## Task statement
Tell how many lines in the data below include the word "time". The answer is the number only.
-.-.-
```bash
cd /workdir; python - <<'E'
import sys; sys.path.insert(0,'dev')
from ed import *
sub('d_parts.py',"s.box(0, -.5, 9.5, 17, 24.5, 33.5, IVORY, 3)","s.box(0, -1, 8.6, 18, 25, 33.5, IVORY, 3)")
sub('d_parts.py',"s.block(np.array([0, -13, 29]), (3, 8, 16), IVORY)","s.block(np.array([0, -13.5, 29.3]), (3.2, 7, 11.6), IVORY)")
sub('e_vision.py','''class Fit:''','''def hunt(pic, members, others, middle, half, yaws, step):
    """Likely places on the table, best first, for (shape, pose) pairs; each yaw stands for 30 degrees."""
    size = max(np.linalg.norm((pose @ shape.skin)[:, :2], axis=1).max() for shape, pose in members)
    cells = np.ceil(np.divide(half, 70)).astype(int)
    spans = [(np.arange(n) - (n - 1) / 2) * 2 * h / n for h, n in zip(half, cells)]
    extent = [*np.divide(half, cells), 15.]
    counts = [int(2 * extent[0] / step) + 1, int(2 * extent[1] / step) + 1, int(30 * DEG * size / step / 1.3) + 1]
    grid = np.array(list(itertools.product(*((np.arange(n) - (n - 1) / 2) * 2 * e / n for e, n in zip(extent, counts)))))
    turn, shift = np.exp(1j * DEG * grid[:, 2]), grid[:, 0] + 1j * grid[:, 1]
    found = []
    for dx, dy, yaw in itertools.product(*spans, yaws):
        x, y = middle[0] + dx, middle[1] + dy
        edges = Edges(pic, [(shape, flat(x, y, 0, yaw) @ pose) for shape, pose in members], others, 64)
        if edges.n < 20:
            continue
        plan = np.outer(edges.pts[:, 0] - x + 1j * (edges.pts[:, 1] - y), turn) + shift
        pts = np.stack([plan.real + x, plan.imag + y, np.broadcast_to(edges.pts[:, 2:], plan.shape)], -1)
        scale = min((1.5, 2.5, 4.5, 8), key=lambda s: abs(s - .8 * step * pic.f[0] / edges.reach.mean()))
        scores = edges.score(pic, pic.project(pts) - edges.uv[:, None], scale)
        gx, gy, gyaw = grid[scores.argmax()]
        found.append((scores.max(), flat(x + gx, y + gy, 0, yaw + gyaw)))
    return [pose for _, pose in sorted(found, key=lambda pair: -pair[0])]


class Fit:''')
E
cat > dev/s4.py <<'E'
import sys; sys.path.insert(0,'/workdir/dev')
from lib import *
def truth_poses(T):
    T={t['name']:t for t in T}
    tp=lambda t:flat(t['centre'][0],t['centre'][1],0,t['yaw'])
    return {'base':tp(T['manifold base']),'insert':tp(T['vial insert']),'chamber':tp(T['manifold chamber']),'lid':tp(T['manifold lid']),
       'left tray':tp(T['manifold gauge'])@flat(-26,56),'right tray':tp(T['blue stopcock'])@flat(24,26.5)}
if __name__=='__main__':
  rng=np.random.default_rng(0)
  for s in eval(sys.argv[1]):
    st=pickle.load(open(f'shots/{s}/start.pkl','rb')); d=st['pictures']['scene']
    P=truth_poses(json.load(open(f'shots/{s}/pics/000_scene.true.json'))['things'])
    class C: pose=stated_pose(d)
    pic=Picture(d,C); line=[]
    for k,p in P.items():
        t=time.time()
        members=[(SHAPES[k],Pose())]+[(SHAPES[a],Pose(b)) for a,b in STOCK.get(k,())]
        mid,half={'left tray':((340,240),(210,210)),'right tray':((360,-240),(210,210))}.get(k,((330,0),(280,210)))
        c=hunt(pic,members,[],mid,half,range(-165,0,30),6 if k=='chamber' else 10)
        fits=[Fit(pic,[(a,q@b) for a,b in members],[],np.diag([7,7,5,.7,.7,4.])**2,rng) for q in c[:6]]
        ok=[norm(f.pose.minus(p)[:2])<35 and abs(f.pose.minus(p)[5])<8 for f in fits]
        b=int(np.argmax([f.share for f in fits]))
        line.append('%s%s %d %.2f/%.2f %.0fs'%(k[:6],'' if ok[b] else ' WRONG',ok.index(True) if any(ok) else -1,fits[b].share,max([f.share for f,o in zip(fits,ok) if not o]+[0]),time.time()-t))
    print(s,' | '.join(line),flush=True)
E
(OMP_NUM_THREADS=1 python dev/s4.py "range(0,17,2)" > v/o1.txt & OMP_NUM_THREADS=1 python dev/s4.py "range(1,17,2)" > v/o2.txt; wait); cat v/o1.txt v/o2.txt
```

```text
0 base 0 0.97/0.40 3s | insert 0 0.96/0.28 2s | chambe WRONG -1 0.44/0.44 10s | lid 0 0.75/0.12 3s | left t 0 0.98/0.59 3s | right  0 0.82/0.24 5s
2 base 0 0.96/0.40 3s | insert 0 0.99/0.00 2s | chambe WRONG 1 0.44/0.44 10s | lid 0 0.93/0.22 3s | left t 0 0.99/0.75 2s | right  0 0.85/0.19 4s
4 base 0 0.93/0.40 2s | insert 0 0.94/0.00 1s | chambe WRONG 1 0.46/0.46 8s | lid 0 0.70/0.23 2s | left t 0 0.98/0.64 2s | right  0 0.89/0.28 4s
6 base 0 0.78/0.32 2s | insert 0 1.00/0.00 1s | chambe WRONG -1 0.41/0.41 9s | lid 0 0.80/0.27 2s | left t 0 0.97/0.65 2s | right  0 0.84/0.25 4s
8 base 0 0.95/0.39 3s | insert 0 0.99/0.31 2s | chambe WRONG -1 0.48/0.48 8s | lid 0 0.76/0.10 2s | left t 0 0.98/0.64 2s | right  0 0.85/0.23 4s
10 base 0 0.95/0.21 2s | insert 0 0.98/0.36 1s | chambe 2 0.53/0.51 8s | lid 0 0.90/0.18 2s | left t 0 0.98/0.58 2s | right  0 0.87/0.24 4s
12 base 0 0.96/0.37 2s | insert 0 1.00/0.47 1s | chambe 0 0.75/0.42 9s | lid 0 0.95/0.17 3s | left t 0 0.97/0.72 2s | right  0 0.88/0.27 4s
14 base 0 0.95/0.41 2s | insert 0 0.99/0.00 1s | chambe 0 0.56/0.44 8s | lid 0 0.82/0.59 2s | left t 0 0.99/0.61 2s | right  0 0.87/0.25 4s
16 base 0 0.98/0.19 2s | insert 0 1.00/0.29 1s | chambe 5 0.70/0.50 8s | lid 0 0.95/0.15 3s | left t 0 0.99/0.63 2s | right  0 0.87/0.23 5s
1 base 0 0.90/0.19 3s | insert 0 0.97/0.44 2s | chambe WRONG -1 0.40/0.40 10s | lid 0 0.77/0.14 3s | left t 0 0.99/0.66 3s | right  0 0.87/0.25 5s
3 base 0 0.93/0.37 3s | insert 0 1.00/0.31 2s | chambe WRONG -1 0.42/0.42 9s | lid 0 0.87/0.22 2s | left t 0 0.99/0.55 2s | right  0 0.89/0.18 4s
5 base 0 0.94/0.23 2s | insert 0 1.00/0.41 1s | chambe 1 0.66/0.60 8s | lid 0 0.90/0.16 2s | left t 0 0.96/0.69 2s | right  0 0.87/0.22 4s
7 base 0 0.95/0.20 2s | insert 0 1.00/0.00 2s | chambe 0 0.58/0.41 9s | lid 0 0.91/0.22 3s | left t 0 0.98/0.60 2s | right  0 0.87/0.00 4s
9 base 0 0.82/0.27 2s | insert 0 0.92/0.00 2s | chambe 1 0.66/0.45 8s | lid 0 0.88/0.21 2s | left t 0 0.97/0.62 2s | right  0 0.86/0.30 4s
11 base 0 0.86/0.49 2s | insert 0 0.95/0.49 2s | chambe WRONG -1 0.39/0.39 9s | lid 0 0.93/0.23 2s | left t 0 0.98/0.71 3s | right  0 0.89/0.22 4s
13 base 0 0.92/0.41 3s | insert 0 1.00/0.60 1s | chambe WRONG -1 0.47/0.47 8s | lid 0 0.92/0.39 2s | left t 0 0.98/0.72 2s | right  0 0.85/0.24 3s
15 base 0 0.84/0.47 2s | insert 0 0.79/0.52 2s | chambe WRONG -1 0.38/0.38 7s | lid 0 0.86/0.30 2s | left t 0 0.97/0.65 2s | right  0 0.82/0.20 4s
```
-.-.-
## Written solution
2